Однако прошло первое сентября, прошло десятое. Сегодня — пятнадцатое. Мы поняли — занятий не будет. Да и какая тут учеба, когда всюду один и тот же разговор — о новой эвакуации. Разговор совсем не пустой, не выдуманный со страха каким-нибудь паникером.

Фашисты продолжают летать над нами. Каждый день по два раза: утром в восемь, вечером в пять, хоть часы по ним проверяй. К нам доходят слухи о фашистских зверствах. Обрывки случайных разговоров нянь, санитаров. На соседней станции фашистские самолеты расстреляли из пулеметов санитарный поезд с ранеными бойцами; в степи гонялись за тремя ребятами и не улетели, пока не убили их.

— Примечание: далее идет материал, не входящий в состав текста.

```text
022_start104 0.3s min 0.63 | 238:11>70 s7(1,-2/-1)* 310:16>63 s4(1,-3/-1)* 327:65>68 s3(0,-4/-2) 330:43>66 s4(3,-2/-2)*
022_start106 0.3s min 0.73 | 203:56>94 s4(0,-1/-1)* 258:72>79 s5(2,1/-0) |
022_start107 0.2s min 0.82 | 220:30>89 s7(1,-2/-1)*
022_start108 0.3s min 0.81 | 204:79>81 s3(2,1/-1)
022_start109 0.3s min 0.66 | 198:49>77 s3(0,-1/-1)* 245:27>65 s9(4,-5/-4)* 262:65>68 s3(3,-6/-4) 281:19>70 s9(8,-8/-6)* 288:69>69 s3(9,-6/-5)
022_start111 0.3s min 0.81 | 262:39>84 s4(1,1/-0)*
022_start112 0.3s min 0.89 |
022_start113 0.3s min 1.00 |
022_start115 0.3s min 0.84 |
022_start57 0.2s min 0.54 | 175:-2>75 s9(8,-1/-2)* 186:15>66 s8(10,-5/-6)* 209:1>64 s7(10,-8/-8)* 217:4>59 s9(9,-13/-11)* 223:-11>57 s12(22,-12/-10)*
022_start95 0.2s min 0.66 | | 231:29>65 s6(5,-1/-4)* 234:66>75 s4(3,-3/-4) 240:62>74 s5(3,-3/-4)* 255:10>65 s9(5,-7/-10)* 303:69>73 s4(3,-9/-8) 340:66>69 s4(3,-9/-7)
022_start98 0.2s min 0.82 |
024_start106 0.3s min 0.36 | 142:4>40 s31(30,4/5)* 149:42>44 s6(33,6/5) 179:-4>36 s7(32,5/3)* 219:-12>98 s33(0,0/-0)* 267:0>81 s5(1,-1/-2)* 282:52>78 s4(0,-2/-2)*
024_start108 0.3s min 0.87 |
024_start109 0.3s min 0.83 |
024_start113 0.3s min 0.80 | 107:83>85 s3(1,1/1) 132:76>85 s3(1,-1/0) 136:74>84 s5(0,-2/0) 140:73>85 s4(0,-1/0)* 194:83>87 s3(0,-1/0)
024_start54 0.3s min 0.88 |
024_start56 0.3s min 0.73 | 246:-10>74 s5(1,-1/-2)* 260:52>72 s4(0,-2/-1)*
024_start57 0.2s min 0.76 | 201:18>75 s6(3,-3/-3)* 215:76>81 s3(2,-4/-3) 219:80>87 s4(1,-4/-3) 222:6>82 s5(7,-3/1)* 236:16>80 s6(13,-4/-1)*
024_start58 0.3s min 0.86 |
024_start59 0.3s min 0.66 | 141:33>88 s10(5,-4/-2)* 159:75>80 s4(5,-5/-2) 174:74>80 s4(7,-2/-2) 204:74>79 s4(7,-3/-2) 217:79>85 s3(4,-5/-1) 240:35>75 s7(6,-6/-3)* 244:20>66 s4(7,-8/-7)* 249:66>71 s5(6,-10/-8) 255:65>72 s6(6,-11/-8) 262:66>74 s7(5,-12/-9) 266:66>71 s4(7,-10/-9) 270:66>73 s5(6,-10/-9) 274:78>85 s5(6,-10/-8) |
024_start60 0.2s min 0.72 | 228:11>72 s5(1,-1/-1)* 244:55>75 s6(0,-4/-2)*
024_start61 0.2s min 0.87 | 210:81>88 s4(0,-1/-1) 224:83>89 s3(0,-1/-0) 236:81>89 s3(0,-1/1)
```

Но мы спокойно встречаем фашистских стервятников. Ленька и Сердюк демонстративно не поднимают головы от шахматной доски, Пашка читает вслух стихи. Только Фимочка один раз жалобно спросил:

— Ребята, а успеют нас эвакуировать? Может, они просто успокаивают? Может, никаких вагонов и не ждут, а?

Пашка Шиман рассердился:

— Кому нужно обманывать тебя?

Тетрадь пятая (неоконченная)

Запись первая

Этот день я никогда не забуду. Тяжелый, страшный день: мы получили «боевое крещение», понюхали, как говорится, пороху…

Нет, я не орал от страха и не терял сознания, когда фашист бомбил нас. Я просто не успел испугаться. Страшно стало потом, сейчас вот, когда все закончилось…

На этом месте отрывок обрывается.